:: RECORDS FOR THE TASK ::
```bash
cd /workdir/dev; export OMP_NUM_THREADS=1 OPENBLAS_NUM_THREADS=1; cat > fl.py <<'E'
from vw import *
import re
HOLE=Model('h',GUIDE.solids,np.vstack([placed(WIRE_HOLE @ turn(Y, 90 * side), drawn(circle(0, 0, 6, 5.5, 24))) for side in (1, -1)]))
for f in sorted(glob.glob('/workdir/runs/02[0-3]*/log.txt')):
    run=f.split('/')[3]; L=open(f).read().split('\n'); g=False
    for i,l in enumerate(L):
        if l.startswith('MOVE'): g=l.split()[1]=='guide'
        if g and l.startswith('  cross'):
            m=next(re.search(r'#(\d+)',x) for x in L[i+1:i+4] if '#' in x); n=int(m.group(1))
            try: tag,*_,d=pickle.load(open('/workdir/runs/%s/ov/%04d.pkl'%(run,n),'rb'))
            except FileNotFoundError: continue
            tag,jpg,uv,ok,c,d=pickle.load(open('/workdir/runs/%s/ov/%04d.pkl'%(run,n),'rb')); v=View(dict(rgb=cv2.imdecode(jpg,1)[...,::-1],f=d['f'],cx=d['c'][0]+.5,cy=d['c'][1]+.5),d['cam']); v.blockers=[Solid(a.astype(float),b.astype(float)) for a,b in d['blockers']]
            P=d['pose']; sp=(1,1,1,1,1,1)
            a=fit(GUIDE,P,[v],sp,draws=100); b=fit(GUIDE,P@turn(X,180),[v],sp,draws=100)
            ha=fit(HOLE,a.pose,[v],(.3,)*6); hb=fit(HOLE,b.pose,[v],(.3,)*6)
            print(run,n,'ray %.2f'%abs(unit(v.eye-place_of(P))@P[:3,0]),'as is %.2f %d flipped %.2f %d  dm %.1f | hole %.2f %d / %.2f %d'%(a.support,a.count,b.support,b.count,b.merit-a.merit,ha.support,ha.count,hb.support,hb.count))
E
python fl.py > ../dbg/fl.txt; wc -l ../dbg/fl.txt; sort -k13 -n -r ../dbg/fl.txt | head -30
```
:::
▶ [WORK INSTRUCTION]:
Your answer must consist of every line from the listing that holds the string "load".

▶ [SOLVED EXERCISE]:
            try: tag,*_,d=pickle.load(open('/workdir/runs/%s/ov/%04d.pkl'%(run,n),'rb'))
            tag,jpg,uv,ok,c,d=pickle.load(open('/workdir/runs/%s/ov/%04d.pkl'%(run,n),'rb')); v=View(dict(rgb=cv2.imdecode(jpg,1)[...,::-1],f=d['f'],cx=d['c'][0]+.5,cy=d['c'][1]+.5),d['cam']); v.blockers=[Solid(a.astype(float),b.astype(float)) for a,b in d['blockers']]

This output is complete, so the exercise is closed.